С этой минуты Сильвия больше не задавала вопросов о Кинрейде. Немного помолчав, она произнесла изменившимся, более сухим тоном:

– Я подумываю о плаще с капюшоном. А ты что скажешь?

– Ну, как по мне, плащи с капюшоном довольно старомодны. Я бы на твоем месте сделала пелерину из трех частей: по две на плечи, а третья пускай красиво спадает по спине. Но давай пойдем в воскресенье в монксхэйвенскую церковь и поглядим, как сшиты плащи у дочерей мистера Фишберна, ведь те заказывали их в Йорке. Нам не придется входить в церковь – мы сможем хорошенько рассмотреть их во дворе, ведь в этом нет ничего дурного. Вдобавок в этот день будут пышные похороны застреленного вербовщиками моряка, так что мы убьем сразу двух зайцев.

– Я бы хотела пойти, – ответила Сильвия. – Мне жаль бедных моряков, в которых стреляют и которых похищают, как это произошло на наших глазах в прошлый четверг. Я спрошу матушку, отпустит ли она меня.

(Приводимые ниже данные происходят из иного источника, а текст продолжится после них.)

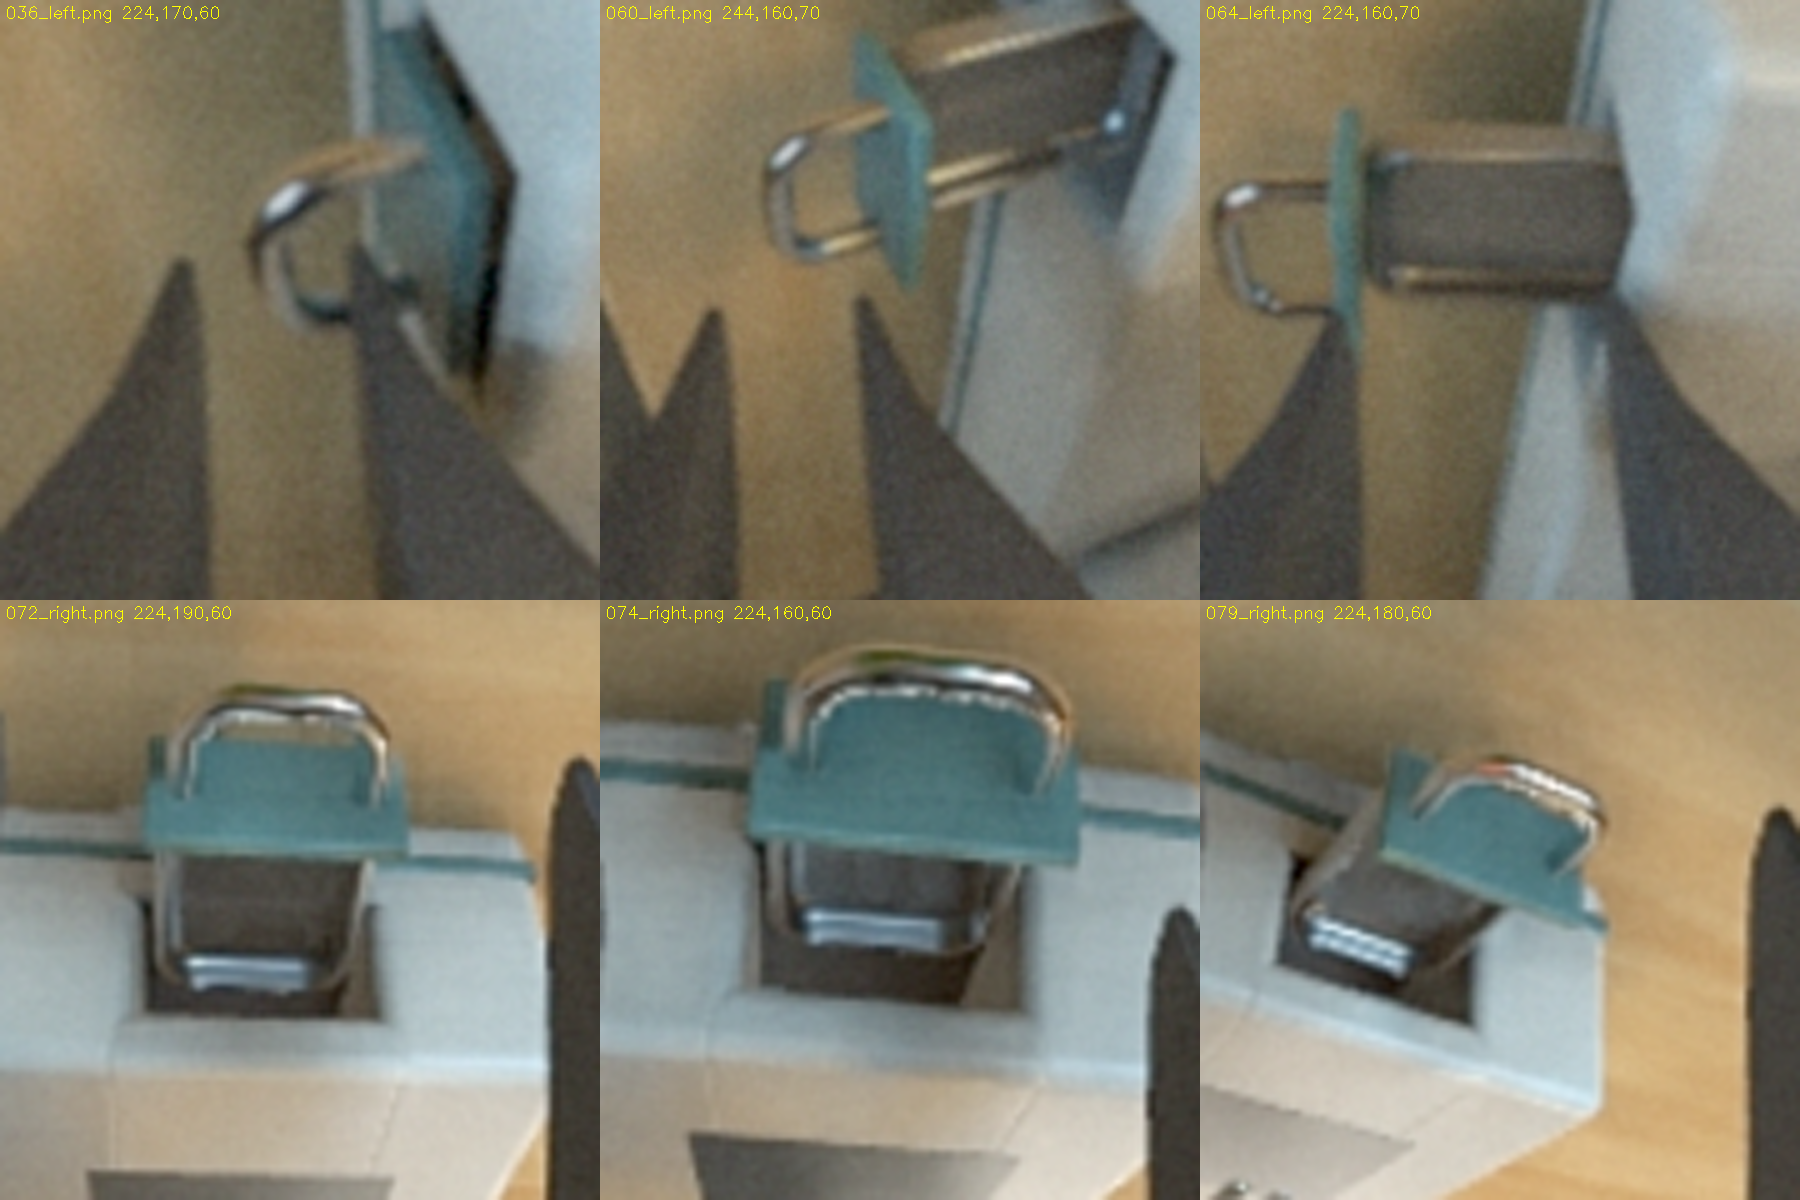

– Ага, давай. Моя-то матушка меня точно отпустит, а может, и сама туда пойдет; я слышала, ожидается зрелище, о котором будут рассказывать еще долгие годы. И мисс Фишберн точно там будет, так что я бы попросила Донкина выкроить плащ, а с накидкой или капюшоном подождала бы до воскресенья.

– Проводишь меня немного? – спросила Сильвия, видя, что пробивавшийся сквозь черные ветви свет закатного солнца становится все более багровым.

– Нет, не могу. Хотелось бы, но у меня еще куча работы, а время утекает, как вода сквозь пальцы. Не забудь: в воскресенье. Я буду ровно в час; в город мы пойдем медленно, чтобы можно было разглядеть наряды встречных; потом помолимся в церкви и посмотрим на похороны.

Определившись с планами на ближайшее воскресенье, девушки, сдружившиеся по причине соседства и возраста, попрощались.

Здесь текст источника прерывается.